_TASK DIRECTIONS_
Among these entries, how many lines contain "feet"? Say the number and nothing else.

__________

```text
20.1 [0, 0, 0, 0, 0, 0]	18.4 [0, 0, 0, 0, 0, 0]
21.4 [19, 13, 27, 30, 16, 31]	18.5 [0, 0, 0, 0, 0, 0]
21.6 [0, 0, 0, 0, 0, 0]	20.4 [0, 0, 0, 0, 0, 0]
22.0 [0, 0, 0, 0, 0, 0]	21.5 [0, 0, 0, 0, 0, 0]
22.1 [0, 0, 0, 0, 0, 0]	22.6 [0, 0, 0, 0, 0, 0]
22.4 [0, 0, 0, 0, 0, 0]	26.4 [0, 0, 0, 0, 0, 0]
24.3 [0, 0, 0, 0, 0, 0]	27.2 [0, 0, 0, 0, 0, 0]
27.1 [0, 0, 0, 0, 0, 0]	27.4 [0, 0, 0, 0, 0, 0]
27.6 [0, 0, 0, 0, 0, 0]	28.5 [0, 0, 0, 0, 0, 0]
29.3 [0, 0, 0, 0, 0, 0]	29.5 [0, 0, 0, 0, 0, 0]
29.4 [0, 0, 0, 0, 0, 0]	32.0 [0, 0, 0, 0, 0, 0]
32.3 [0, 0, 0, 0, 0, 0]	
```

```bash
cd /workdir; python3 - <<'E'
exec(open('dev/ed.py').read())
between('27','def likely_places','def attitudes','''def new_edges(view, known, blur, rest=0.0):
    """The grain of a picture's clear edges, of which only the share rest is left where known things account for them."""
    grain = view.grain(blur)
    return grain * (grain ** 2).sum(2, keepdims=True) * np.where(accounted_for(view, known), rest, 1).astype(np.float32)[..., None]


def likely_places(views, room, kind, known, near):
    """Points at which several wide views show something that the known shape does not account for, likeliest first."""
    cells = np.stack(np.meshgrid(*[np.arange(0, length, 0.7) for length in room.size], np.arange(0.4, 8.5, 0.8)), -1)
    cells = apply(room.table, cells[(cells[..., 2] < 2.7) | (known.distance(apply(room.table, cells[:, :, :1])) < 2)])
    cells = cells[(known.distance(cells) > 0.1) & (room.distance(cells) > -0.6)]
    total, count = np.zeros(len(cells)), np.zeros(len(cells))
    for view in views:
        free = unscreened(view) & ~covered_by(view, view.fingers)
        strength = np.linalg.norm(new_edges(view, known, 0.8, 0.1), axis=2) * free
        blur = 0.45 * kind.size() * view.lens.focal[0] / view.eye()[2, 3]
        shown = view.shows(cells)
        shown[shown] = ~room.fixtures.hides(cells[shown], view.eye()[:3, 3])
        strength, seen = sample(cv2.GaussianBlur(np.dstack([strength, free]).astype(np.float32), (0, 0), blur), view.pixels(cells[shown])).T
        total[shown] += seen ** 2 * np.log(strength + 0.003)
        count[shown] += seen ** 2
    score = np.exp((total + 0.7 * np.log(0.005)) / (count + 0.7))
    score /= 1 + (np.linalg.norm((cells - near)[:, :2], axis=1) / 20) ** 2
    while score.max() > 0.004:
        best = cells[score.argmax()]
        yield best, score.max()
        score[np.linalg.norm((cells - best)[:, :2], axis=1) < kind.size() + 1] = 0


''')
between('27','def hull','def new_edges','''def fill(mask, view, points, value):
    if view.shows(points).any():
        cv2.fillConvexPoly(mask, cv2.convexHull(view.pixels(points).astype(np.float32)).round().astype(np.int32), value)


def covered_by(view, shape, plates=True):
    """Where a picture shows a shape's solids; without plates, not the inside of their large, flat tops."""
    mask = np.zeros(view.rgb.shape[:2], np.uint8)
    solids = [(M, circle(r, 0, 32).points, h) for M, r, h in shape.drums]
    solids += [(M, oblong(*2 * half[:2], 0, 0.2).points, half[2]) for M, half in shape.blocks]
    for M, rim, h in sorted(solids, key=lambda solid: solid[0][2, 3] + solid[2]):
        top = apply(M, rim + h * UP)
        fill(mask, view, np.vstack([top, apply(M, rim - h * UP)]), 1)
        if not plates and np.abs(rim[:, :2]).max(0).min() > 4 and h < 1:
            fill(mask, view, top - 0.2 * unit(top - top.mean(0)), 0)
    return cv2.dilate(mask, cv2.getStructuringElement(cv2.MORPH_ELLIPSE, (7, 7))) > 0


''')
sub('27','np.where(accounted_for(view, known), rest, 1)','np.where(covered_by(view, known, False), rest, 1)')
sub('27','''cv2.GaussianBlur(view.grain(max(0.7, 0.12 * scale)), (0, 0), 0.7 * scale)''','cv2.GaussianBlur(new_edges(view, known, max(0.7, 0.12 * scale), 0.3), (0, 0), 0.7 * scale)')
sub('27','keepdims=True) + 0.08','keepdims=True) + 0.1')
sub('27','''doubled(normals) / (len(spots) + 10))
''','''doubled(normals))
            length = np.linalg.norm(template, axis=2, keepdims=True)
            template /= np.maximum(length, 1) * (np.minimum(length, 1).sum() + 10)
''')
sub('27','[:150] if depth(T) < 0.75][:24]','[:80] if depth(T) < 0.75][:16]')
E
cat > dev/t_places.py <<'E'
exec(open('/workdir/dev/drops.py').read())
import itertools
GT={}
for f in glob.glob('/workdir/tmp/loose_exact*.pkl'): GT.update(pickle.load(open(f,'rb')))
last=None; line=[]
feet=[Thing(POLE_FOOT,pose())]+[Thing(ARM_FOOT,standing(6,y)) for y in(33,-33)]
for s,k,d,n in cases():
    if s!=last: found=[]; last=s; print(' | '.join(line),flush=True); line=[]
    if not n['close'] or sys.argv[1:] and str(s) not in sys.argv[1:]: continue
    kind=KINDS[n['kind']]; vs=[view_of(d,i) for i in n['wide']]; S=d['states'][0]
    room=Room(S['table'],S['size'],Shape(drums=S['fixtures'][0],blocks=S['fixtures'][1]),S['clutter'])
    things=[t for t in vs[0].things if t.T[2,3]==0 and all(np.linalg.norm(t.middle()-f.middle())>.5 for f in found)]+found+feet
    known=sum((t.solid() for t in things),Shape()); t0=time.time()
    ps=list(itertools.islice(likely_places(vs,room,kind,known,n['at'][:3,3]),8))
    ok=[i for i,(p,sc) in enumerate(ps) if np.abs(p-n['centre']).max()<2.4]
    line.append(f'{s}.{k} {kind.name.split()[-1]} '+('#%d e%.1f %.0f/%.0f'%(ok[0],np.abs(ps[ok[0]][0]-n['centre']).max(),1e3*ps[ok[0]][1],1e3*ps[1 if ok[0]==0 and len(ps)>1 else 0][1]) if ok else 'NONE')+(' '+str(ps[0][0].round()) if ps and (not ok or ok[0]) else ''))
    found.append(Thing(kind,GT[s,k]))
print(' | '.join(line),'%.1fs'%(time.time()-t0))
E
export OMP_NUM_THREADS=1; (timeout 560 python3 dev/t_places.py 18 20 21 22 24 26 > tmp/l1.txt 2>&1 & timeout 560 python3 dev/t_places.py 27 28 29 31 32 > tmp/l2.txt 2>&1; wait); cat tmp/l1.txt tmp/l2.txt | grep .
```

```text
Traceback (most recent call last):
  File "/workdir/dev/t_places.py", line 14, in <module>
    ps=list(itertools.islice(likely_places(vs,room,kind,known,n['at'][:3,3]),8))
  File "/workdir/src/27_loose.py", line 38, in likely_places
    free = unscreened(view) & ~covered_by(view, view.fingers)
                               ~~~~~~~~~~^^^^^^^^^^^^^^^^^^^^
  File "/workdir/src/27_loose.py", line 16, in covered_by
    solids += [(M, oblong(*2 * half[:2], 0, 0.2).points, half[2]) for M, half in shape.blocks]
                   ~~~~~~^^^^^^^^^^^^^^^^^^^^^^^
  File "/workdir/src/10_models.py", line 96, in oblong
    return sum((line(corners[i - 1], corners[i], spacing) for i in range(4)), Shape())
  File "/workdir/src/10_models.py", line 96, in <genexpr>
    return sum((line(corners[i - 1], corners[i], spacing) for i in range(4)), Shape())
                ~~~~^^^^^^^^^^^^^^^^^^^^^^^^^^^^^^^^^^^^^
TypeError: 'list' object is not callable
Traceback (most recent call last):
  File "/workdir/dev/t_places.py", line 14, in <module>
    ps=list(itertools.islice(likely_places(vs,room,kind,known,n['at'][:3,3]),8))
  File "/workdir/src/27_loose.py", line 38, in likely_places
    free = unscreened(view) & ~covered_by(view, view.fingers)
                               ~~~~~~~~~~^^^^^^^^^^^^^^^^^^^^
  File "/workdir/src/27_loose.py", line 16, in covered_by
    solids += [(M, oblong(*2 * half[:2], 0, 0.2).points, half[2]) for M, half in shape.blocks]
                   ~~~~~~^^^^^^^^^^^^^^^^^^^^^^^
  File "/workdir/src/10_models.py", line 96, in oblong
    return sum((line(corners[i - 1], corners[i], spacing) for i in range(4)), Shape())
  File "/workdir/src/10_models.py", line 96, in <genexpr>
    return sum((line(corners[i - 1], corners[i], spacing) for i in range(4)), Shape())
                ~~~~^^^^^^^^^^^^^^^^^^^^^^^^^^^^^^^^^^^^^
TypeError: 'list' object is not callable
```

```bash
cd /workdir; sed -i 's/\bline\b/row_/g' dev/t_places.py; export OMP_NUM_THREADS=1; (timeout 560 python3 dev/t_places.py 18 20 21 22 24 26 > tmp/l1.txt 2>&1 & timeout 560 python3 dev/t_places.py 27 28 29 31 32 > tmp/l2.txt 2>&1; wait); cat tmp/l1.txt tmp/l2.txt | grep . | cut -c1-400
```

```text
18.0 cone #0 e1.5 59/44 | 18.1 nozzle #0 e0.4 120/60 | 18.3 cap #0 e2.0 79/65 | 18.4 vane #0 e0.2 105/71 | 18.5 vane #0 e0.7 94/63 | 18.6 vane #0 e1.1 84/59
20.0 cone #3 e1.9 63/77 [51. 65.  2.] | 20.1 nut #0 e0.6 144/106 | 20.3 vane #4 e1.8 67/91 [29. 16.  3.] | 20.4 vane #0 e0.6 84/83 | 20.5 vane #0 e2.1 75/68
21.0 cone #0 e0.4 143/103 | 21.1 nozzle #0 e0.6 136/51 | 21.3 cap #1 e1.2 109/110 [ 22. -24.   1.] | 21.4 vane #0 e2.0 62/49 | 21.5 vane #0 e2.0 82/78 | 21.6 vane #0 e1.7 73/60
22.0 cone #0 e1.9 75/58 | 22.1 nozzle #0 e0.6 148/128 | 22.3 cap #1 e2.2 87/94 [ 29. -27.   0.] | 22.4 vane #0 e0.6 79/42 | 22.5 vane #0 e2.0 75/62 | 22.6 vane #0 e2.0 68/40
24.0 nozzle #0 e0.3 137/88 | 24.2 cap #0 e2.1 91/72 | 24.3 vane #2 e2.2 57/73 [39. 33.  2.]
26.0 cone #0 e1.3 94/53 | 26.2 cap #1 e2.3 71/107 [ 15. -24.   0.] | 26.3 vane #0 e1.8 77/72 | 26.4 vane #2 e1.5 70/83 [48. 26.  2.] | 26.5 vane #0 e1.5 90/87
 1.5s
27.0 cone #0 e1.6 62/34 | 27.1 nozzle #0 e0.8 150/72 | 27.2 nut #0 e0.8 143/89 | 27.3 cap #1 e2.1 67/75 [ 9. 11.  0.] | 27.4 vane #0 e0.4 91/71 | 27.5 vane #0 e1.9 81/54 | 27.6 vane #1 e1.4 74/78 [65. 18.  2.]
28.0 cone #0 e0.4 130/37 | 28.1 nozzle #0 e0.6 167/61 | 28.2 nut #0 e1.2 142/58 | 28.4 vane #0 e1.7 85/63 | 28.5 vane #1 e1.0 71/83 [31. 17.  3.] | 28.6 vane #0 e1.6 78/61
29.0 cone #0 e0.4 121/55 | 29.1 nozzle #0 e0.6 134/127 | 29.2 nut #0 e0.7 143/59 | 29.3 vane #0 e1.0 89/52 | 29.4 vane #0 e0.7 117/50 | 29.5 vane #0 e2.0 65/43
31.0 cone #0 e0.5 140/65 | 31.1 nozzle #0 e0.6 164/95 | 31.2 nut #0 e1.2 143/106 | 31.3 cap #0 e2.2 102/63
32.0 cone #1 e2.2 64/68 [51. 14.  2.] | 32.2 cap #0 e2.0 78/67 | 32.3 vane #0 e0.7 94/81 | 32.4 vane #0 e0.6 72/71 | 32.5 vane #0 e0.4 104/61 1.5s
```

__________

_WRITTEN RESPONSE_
2